Потом я получил инвалидность и был направлен в специальное учебное заведение для профессиональной переподготовки инвалидов. После окончания учебы я поддерживал отношения с бывшими однокурсниками. У одного из них удалили половину мозга, в семье у него все пили и ужасно себя вели, потому он часто просил, чтобы его отвезли в первое отделение психиатрической больницы. Кормили там хорошо, но из-за безделия вечно хотелось чего-то пожевать, вот он и просил меня занести ему чего-то съестного и сигарет. Деньги за это он не всегда отдавал, но мне было жаль его, как-то совсем у него жизнь не заладилась.

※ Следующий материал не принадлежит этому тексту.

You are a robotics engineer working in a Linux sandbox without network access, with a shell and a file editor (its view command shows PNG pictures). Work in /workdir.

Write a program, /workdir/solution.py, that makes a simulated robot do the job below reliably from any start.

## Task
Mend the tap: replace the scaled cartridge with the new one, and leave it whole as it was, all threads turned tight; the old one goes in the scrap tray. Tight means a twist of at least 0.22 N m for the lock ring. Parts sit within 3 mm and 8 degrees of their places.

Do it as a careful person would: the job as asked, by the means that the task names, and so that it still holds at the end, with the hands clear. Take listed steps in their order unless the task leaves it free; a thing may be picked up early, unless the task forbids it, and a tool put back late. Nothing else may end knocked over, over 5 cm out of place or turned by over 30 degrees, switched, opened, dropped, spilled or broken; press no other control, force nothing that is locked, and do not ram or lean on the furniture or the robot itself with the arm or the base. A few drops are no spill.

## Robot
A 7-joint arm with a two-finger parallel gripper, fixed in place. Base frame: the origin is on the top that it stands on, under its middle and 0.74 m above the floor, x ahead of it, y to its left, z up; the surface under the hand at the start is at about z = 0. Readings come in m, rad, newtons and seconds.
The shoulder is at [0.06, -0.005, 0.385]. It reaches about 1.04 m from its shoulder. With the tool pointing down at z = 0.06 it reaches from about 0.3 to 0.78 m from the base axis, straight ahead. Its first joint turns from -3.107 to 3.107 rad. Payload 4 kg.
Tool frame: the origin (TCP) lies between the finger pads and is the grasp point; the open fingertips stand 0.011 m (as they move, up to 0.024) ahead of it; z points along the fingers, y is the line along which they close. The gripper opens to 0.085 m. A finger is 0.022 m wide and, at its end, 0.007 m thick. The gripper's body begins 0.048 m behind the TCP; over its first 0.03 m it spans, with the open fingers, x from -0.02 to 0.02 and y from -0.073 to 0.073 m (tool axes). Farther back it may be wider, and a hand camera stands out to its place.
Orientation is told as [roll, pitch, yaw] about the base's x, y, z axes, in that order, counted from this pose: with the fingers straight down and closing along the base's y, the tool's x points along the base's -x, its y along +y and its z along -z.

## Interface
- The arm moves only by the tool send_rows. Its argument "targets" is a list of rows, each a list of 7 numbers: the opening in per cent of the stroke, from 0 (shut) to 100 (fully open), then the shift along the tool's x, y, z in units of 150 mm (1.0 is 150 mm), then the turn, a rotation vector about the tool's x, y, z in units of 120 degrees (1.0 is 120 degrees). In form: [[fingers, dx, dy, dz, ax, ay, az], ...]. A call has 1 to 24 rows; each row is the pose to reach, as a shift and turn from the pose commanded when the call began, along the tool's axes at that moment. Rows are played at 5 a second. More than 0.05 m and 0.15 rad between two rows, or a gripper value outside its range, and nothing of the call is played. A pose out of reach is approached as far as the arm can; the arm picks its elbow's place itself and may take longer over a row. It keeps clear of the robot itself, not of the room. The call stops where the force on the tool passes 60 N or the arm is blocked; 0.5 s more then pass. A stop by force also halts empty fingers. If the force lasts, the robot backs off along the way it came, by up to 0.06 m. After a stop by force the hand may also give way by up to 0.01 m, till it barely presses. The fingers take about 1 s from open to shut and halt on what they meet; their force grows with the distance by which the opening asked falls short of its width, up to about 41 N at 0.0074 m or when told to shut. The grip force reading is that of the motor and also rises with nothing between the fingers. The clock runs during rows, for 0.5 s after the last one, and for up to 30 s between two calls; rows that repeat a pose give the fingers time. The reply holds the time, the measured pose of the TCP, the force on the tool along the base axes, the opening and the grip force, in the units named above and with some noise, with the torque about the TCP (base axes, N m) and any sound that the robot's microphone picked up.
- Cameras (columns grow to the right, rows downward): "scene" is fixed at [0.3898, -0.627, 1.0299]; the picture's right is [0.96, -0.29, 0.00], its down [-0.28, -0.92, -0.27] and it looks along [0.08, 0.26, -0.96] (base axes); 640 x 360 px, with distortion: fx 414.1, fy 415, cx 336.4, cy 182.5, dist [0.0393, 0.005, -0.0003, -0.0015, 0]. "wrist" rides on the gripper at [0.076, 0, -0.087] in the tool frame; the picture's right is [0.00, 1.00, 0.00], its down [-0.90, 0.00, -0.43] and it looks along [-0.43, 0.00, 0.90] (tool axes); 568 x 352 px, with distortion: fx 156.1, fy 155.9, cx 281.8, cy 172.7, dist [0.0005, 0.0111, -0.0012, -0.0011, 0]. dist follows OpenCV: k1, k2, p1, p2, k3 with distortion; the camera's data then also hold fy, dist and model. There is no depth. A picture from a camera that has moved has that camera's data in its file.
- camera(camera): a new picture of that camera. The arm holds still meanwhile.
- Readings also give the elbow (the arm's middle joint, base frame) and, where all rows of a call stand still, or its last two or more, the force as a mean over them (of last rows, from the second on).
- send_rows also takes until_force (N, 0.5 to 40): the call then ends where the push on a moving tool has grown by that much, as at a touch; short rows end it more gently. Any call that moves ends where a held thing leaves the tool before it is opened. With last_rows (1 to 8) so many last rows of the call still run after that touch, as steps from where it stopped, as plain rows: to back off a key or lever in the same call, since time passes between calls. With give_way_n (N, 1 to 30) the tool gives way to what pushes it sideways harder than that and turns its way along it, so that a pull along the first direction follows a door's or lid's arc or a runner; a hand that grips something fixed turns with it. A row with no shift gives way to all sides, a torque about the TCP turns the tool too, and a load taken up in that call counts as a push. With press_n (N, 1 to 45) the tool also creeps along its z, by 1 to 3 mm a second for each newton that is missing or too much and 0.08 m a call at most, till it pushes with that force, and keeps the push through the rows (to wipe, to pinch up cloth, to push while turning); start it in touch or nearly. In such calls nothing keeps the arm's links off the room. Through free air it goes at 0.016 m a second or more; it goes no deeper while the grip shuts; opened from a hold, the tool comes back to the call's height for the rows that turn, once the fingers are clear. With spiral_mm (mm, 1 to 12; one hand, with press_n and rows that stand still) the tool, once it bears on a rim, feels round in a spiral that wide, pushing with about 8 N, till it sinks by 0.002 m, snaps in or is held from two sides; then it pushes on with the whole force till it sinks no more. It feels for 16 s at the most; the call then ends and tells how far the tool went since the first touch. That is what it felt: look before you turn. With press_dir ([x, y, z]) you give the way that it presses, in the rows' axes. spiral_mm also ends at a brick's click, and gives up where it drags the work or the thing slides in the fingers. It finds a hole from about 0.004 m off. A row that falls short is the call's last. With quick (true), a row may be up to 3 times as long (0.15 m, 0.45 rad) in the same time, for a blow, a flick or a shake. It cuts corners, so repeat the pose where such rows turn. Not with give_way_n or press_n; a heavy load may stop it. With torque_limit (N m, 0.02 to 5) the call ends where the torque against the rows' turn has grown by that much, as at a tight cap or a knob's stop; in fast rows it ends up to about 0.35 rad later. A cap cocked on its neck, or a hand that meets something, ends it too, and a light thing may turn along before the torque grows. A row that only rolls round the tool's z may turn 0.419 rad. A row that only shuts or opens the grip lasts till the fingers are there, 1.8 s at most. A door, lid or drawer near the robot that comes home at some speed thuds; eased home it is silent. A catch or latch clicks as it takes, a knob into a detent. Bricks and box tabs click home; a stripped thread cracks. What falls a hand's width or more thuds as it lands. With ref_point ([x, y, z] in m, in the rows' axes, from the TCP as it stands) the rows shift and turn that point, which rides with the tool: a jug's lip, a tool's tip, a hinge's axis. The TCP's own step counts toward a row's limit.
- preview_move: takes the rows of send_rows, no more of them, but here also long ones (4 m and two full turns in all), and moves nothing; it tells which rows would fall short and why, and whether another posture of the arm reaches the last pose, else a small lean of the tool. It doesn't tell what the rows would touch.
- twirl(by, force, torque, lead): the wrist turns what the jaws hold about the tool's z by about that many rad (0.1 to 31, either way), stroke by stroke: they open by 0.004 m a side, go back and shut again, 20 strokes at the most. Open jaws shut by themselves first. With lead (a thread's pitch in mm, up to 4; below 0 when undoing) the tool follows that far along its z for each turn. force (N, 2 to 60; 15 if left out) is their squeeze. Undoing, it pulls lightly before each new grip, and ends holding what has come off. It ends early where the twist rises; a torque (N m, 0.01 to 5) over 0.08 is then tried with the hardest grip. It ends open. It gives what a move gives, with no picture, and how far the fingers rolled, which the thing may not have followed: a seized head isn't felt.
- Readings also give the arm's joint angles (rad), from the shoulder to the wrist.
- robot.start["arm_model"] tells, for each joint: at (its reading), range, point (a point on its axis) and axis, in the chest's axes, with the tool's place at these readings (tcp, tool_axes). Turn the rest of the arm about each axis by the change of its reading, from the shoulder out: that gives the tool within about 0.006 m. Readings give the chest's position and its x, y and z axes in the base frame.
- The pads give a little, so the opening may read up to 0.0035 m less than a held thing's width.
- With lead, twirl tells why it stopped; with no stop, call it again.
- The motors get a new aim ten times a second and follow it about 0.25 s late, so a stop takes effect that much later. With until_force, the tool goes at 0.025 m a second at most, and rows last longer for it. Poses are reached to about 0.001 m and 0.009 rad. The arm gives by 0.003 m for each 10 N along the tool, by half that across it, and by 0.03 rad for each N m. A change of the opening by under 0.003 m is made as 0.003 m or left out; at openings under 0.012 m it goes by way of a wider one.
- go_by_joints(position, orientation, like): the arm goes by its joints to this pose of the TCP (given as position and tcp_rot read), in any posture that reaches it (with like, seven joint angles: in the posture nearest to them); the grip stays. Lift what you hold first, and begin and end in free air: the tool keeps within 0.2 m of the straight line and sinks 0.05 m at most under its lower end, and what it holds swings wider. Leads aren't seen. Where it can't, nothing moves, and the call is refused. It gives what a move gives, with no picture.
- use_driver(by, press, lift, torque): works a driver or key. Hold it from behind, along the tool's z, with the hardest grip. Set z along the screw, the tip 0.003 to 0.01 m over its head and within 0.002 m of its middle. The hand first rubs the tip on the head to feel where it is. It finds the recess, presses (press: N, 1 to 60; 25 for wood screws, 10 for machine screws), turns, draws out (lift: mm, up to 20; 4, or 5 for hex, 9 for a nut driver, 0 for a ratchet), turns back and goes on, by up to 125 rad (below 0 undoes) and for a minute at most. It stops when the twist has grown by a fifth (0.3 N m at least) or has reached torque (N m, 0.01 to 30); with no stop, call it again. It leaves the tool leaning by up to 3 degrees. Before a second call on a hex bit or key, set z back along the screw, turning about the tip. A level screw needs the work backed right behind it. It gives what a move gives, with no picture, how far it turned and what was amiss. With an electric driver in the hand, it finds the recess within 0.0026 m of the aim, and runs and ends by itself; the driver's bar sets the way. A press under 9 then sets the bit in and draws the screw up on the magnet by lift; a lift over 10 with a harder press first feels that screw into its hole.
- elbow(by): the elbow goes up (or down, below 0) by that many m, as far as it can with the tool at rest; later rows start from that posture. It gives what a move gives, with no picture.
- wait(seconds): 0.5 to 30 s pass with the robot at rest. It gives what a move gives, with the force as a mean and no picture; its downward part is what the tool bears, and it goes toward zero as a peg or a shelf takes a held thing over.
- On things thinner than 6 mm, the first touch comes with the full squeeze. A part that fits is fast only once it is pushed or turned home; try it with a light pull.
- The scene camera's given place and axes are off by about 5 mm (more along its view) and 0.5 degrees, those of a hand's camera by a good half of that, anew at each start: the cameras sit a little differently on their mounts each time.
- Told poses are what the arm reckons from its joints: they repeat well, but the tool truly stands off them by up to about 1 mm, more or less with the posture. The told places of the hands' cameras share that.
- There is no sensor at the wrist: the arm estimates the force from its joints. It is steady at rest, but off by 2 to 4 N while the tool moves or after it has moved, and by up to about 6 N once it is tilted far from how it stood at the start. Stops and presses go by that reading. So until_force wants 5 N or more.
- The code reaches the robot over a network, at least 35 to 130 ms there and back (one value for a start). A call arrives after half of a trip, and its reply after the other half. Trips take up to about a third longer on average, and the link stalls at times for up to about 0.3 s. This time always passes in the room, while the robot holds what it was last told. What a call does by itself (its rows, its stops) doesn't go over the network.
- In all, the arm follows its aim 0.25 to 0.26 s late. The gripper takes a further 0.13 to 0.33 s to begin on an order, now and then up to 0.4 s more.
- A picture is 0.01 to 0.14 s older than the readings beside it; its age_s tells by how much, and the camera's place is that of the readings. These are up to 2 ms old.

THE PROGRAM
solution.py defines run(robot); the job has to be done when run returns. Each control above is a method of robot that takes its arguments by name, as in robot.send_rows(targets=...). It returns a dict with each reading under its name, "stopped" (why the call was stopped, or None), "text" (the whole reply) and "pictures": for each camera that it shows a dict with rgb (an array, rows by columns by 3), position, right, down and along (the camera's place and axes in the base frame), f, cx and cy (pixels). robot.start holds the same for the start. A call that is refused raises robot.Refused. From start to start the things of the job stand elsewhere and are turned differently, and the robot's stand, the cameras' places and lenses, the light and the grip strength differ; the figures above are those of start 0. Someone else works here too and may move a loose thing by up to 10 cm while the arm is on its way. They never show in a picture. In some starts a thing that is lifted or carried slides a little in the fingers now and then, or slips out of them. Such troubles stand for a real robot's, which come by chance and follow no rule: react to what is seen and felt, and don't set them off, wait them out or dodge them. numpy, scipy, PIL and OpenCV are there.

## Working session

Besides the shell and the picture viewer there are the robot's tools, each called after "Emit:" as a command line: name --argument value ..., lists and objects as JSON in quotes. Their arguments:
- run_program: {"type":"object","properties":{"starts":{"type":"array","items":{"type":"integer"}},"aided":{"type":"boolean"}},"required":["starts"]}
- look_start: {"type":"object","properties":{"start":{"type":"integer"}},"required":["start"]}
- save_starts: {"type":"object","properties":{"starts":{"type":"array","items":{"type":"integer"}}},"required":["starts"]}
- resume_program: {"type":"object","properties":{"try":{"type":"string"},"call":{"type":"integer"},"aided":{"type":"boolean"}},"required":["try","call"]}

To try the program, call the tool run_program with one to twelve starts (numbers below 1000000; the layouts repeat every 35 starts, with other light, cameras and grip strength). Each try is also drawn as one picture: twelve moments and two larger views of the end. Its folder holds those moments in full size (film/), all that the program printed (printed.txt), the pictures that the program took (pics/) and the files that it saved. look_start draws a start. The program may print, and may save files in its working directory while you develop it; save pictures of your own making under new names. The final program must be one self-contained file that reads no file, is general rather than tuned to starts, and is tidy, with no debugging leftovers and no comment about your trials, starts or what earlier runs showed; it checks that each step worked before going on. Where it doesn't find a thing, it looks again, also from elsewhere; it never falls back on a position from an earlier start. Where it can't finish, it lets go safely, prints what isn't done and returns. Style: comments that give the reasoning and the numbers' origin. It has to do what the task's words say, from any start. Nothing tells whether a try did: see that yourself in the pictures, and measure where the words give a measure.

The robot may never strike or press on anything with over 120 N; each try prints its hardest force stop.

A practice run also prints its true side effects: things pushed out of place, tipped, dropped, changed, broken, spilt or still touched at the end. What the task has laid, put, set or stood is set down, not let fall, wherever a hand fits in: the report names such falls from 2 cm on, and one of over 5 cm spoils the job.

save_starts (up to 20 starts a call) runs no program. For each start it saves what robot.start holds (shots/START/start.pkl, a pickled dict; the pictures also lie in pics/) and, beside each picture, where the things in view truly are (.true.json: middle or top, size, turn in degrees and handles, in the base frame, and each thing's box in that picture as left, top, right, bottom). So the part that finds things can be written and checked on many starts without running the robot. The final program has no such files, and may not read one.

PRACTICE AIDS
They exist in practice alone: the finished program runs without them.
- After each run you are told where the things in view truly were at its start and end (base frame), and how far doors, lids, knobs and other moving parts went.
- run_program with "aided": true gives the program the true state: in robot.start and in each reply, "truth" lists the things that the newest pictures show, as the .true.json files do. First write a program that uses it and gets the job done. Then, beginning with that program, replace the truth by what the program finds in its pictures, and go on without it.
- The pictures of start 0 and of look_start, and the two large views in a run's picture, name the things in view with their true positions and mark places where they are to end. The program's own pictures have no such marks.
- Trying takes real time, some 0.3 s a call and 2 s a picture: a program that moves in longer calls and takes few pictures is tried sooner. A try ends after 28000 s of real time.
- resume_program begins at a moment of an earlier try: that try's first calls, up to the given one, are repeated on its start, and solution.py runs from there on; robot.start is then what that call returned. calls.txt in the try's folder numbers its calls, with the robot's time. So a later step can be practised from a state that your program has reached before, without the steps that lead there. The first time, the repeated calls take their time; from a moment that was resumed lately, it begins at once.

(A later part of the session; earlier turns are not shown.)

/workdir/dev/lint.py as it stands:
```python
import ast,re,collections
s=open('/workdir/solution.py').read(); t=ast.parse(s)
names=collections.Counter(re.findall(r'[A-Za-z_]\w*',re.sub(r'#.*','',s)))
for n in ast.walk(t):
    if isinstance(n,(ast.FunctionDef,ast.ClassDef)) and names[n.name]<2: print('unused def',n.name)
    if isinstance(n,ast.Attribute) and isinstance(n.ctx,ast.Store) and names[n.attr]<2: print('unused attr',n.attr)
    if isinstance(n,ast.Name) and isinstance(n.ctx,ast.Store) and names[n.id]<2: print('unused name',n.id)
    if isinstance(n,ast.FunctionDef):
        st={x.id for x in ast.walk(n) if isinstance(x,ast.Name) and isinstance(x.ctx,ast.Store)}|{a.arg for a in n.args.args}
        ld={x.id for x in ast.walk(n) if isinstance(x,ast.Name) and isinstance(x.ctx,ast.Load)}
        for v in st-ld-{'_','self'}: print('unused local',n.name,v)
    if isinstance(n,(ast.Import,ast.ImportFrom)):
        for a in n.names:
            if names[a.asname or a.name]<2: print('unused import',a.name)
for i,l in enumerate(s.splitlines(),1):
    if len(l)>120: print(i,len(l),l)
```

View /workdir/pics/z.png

И вот во время одного визита к бывшему однокурснику я обнаружил в первом отделении бывшего соседа Лёху, который, судя по его словам, попал туда на принудительное лечение, практически на всю оставшуюся жизнь. Сначала он должен был принудительно лечиться амбулаторно, то есть ходить к врачу каждую неделю, проходить обследования, но он перестал ходить к врачу, принимал наркотики, что-то нехорошее натворил, и вот его лишили дееспособности. И теперь он находится в заведении намного хуже тюрьмы, где за любое пререкание с персоналом или нарушение дисциплины привязывают к кровати на пару суток и могут вколоть такое лекарство, что мертвым будешь завидовать. И срок его заточения не определен, он не может ни пожаловаться, ни чего-то потребовать, его слово не стоит ничего. Подойдя ко мне, он начал с грубой лести, а потом начал умолять меня принести ему пару батареек для радио – его единственной радости, все книги в небольшом книжном шкафу отделения он давно перечитал, а телевидение там транслировалось на незнакомом ему латышском языке. Он покаялся мне, что много лет назад украл у Покемона часы, и посетовал на то, что они быстро сломались
Я не знаю почему, но я совсем не испытываю жалости к этому Лёхе и многим другим, которые даже погибли из-за употребления наркотиков, все они ничего не хотели делать, хотели только тупо употреблять, но ради этого употребления не готовы были даже ходить на простую работу и совершать заученные одни и те же движения. Я уверен в том, что если бы они не могли употреблять наркотики, то они бы употребляли алкоголь и долго бы спивались, создавая неудобства для окружающих. И даже без алкоголя и других вещей под рукой они бы нюхали клей или бензин, как делали это в детстве, когда у них не было денег на наркотики и алкоголь. Все дело тут в пустоте их голов и нежелании их чем-то заполнить, хоть что-то туда впустить, каком-то паническом страхе что-то познать.